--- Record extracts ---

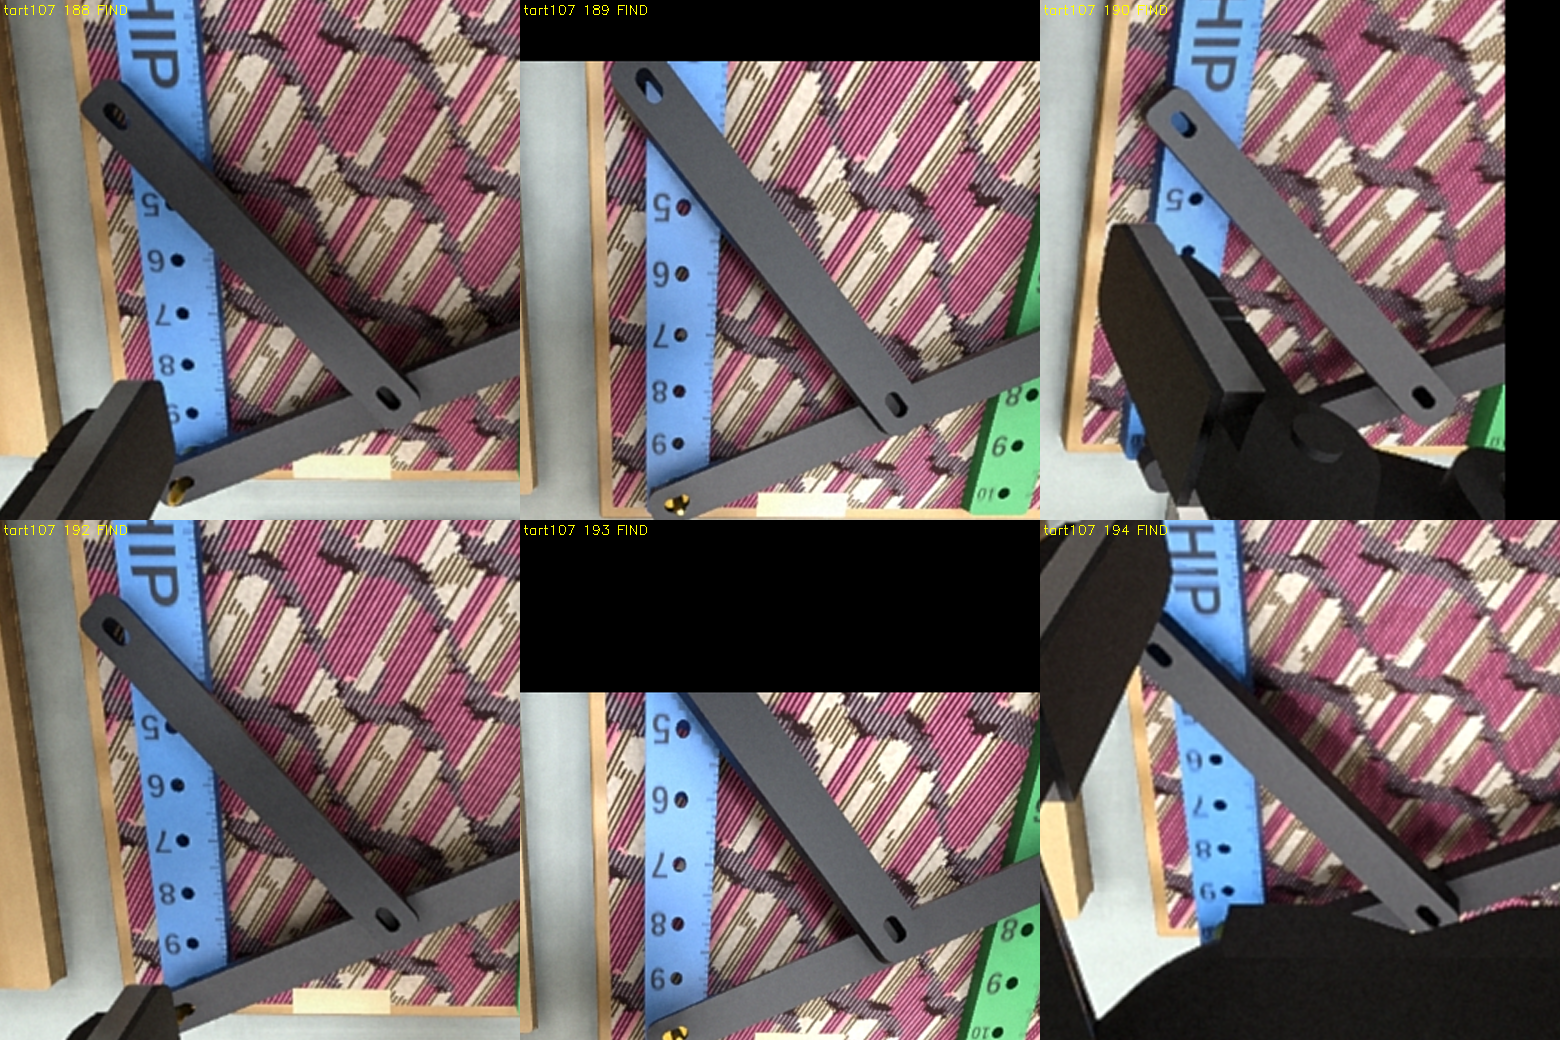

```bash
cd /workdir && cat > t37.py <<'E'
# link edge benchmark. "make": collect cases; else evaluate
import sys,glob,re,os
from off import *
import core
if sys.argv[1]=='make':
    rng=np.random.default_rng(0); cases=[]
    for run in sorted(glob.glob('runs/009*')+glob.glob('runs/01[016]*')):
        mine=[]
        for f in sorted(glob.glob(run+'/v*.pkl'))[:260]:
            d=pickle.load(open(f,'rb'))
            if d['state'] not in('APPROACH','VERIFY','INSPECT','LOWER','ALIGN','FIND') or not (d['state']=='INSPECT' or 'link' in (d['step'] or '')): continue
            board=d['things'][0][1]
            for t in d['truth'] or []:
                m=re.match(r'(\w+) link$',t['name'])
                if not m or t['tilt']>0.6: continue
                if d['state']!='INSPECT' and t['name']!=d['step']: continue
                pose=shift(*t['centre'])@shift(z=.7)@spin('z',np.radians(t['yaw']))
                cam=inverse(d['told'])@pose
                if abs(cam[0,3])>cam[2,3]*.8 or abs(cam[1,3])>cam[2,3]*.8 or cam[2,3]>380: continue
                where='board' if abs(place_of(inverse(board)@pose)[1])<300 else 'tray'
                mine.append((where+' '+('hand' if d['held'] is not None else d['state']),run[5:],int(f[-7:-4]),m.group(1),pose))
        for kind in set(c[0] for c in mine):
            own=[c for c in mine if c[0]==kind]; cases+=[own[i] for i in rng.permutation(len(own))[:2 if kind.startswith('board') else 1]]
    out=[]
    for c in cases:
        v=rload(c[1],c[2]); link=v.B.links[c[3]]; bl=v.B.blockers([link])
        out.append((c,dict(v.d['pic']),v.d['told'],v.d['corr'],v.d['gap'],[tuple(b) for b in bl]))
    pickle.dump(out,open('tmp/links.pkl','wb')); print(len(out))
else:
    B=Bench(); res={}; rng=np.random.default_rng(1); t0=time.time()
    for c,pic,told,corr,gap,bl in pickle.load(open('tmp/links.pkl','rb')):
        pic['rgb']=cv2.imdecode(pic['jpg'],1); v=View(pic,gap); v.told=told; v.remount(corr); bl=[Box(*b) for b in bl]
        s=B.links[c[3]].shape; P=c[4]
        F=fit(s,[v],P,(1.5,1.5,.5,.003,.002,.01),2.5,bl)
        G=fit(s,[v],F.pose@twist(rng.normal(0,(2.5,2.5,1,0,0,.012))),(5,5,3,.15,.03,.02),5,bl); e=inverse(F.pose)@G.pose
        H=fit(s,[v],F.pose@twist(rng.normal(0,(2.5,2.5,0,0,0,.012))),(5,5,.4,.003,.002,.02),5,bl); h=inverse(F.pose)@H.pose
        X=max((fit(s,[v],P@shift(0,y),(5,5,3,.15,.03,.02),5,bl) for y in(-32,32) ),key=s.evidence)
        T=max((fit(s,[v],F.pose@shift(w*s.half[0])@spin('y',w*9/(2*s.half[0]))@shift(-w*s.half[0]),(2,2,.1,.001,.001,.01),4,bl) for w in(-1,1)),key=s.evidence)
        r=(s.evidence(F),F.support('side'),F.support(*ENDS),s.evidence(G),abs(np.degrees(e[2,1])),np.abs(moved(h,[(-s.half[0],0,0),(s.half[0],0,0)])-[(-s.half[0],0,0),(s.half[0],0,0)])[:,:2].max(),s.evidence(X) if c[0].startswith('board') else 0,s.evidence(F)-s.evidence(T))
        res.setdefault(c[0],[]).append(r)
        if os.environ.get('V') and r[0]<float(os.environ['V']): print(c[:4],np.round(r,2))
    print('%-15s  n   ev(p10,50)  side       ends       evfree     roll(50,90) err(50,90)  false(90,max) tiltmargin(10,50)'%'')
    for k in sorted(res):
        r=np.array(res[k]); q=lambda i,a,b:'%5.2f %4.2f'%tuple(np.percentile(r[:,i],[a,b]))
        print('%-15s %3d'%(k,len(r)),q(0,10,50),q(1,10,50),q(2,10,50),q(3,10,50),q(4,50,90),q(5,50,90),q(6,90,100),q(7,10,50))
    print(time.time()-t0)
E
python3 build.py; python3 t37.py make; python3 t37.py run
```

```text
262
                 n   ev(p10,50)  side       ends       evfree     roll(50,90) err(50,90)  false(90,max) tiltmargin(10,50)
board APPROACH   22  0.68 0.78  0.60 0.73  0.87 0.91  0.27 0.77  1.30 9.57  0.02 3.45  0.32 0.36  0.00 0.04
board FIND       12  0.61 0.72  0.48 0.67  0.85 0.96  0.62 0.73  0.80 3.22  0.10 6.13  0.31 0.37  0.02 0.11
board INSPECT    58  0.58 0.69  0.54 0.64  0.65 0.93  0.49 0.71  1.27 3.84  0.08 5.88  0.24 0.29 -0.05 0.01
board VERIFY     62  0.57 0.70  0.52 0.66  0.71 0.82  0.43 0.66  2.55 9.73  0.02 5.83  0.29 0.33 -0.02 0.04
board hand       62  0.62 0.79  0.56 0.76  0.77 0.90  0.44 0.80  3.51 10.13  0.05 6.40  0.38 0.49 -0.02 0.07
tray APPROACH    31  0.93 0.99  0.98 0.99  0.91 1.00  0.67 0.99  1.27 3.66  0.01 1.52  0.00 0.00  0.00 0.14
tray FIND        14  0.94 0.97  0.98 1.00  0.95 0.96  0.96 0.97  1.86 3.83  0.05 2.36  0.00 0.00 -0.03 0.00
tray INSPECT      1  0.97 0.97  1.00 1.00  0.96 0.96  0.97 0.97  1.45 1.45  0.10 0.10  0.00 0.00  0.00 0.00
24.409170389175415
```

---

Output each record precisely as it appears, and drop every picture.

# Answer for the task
```bash
cd /workdir && cat > t37.py <<'E'
# link edge benchmark. "make": collect cases; else evaluate
import sys,glob,re,os
from off import *
import core
if sys.argv[1]=='make':
    rng=np.random.default_rng(0); cases=[]
    for run in sorted(glob.glob('runs/009*')+glob.glob('runs/01[016]*')):
        mine=[]
        for f in sorted(glob.glob(run+'/v*.pkl'))[:260]:
            d=pickle.load(open(f,'rb'))
            if d['state'] not in('APPROACH','VERIFY','INSPECT','LOWER','ALIGN','FIND') or not (d['state']=='INSPECT' or 'link' in (d['step'] or '')): continue
            board=d['things'][0][1]
            for t in d['truth'] or []:
                m=re.match(r'(\w+) link$',t['name'])
                if not m or t['tilt']>0.6: continue
                if d['state']!='INSPECT' and t['name']!=d['step']: continue
                pose=shift(*t['centre'])@shift(z=.7)@spin('z',np.radians(t['yaw']))
                cam=inverse(d['told'])@pose
                if abs(cam[0,3])>cam[2,3]*.8 or abs(cam[1,3])>cam[2,3]*.8 or cam[2,3]>380: continue
                where='board' if abs(place_of(inverse(board)@pose)[1])<300 else 'tray'
                mine.append((where+' '+('hand' if d['held'] is not None else d['state']),run[5:],int(f[-7:-4]),m.group(1),pose))
        for kind in set(c[0] for c in mine):
            own=[c for c in mine if c[0]==kind]; cases+=[own[i] for i in rng.permutation(len(own))[:2 if kind.startswith('board') else 1]]
    out=[]
    for c in cases:
        v=rload(c[1],c[2]); link=v.B.links[c[3]]; bl=v.B.blockers([link])
        out.append((c,dict(v.d['pic']),v.d['told'],v.d['corr'],v.d['gap'],[tuple(b) for b in bl]))
    pickle.dump(out,open('tmp/links.pkl','wb')); print(len(out))
else:
    B=Bench(); res={}; rng=np.random.default_rng(1); t0=time.time()
    for c,pic,told,corr,gap,bl in pickle.load(open('tmp/links.pkl','rb')):
        pic['rgb']=cv2.imdecode(pic['jpg'],1); v=View(pic,gap); v.told=told; v.remount(corr); bl=[Box(*b) for b in bl]
        s=B.links[c[3]].shape; P=c[4]
        F=fit(s,[v],P,(1.5,1.5,.5,.003,.002,.01),2.5,bl)
        G=fit(s,[v],F.pose@twist(rng.normal(0,(2.5,2.5,1,0,0,.012))),(5,5,3,.15,.03,.02),5,bl); e=inverse(F.pose)@G.pose
        H=fit(s,[v],F.pose@twist(rng.normal(0,(2.5,2.5,0,0,0,.012))),(5,5,.4,.003,.002,.02),5,bl); h=inverse(F.pose)@H.pose
        X=max((fit(s,[v],P@shift(0,y),(5,5,3,.15,.03,.02),5,bl) for y in(-32,32) ),key=s.evidence)
        T=max((fit(s,[v],F.pose@shift(w*s.half[0])@spin('y',w*9/(2*s.half[0]))@shift(-w*s.half[0]),(2,2,.1,.001,.001,.01),4,bl) for w in(-1,1)),key=s.evidence)
        r=(s.evidence(F),F.support('side'),F.support(*ENDS),s.evidence(G),abs(np.degrees(e[2,1])),np.abs(moved(h,[(-s.half[0],0,0),(s.half[0],0,0)])-[(-s.half[0],0,0),(s.half[0],0,0)])[:,:2].max(),s.evidence(X) if c[0].startswith('board') else 0,s.evidence(F)-s.evidence(T))
        res.setdefault(c[0],[]).append(r)
        if os.environ.get('V') and r[0]<float(os.environ['V']): print(c[:4],np.round(r,2))
    print('%-15s  n   ev(p10,50)  side       ends       evfree     roll(50,90) err(50,90)  false(90,max) tiltmargin(10,50)'%'')
    for k in sorted(res):
        r=np.array(res[k]); q=lambda i,a,b:'%5.2f %4.2f'%tuple(np.percentile(r[:,i],[a,b]))
        print('%-15s %3d'%(k,len(r)),q(0,10,50),q(1,10,50),q(2,10,50),q(3,10,50),q(4,50,90),q(5,50,90),q(6,90,100),q(7,10,50))
    print(time.time()-t0)
E
python3 build.py; python3 t37.py make; python3 t37.py run
```

```text
262
                 n   ev(p10,50)  side       ends       evfree     roll(50,90) err(50,90)  false(90,max) tiltmargin(10,50)
board APPROACH   22  0.68 0.78  0.60 0.73  0.87 0.91  0.27 0.77  1.30 9.57  0.02 3.45  0.32 0.36  0.00 0.04
board FIND       12  0.61 0.72  0.48 0.67  0.85 0.96  0.62 0.73  0.80 3.22  0.10 6.13  0.31 0.37  0.02 0.11
board INSPECT    58  0.58 0.69  0.54 0.64  0.65 0.93  0.49 0.71  1.27 3.84  0.08 5.88  0.24 0.29 -0.05 0.01
board VERIFY     62  0.57 0.70  0.52 0.66  0.71 0.82  0.43 0.66  2.55 9.73  0.02 5.83  0.29 0.33 -0.02 0.04
board hand       62  0.62 0.79  0.56 0.76  0.77 0.90  0.44 0.80  3.51 10.13  0.05 6.40  0.38 0.49 -0.02 0.07
tray APPROACH    31  0.93 0.99  0.98 0.99  0.91 1.00  0.67 0.99  1.27 3.66  0.01 1.52  0.00 0.00  0.00 0.14
tray FIND        14  0.94 0.97  0.98 1.00  0.95 0.96  0.96 0.97  1.86 3.83  0.05 2.36  0.00 0.00 -0.03 0.00
tray INSPECT      1  0.97 0.97  1.00 1.00  0.96 0.96  0.97 0.97  1.45 1.45  0.10 0.10  0.00 0.00  0.00 0.00
24.409170389175415
```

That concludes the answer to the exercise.